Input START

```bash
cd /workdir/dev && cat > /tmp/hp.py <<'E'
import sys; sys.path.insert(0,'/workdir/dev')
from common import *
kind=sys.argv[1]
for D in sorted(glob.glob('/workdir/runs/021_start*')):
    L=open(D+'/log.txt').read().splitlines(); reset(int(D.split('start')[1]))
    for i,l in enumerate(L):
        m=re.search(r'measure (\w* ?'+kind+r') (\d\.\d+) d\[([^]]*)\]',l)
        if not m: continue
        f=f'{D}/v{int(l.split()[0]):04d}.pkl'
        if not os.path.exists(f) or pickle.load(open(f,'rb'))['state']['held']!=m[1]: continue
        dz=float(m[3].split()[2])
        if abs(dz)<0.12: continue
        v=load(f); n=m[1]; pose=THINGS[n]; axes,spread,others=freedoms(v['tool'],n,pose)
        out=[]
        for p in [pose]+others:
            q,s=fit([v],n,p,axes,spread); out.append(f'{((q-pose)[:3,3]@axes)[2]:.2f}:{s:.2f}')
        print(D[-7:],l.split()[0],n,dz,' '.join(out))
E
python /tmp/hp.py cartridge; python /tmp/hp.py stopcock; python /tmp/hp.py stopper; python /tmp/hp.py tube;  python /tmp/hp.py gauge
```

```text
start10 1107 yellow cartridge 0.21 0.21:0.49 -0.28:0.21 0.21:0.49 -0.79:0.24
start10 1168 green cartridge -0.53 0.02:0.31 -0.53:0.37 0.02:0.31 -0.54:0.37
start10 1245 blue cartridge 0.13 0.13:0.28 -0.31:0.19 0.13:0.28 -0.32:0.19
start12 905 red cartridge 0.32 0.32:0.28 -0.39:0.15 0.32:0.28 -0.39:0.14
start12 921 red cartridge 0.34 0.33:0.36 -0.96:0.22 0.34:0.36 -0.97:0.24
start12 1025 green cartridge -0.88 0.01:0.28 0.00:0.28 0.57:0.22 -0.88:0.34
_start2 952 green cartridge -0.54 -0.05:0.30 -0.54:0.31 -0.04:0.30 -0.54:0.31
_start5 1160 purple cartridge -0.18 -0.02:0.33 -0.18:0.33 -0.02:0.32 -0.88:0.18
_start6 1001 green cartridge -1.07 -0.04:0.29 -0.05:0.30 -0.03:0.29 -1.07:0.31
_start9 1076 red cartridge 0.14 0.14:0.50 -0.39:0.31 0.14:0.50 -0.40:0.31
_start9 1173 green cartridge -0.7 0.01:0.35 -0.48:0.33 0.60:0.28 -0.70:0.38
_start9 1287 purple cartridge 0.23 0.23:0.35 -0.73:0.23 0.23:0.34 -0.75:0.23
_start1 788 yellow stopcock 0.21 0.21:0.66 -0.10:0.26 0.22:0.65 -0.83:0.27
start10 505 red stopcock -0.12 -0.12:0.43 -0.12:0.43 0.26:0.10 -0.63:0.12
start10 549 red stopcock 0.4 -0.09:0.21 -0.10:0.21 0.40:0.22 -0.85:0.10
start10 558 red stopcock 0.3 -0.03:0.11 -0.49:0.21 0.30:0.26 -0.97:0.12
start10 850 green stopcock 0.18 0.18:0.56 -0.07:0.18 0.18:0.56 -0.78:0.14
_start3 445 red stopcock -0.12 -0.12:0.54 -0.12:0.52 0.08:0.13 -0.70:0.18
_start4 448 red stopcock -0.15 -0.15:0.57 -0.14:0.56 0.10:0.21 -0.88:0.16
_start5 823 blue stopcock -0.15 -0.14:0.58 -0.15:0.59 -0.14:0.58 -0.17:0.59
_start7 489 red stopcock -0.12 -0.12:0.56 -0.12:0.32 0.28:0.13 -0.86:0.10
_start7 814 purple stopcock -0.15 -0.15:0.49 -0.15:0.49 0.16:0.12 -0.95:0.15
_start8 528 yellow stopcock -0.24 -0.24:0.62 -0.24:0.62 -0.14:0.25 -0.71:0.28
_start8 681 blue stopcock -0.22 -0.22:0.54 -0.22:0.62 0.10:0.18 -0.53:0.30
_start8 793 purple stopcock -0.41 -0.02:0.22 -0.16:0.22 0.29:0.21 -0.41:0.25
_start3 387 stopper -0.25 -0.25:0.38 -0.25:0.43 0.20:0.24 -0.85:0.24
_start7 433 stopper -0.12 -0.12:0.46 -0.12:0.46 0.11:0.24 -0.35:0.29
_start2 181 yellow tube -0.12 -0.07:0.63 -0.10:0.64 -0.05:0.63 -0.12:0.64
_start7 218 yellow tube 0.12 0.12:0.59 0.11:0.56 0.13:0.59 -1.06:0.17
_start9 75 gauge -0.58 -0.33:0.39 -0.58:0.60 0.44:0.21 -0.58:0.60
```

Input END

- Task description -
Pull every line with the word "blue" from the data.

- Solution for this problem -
start10 1245 blue cartridge 0.13 0.13:0.28 -0.31:0.19 0.13:0.28 -0.32:0.19
_start5 823 blue stopcock -0.15 -0.14:0.58 -0.15:0.59 -0.14:0.58 -0.17:0.59
_start8 681 blue stopcock -0.22 -0.22:0.54 -0.22:0.62 0.10:0.18 -0.53:0.30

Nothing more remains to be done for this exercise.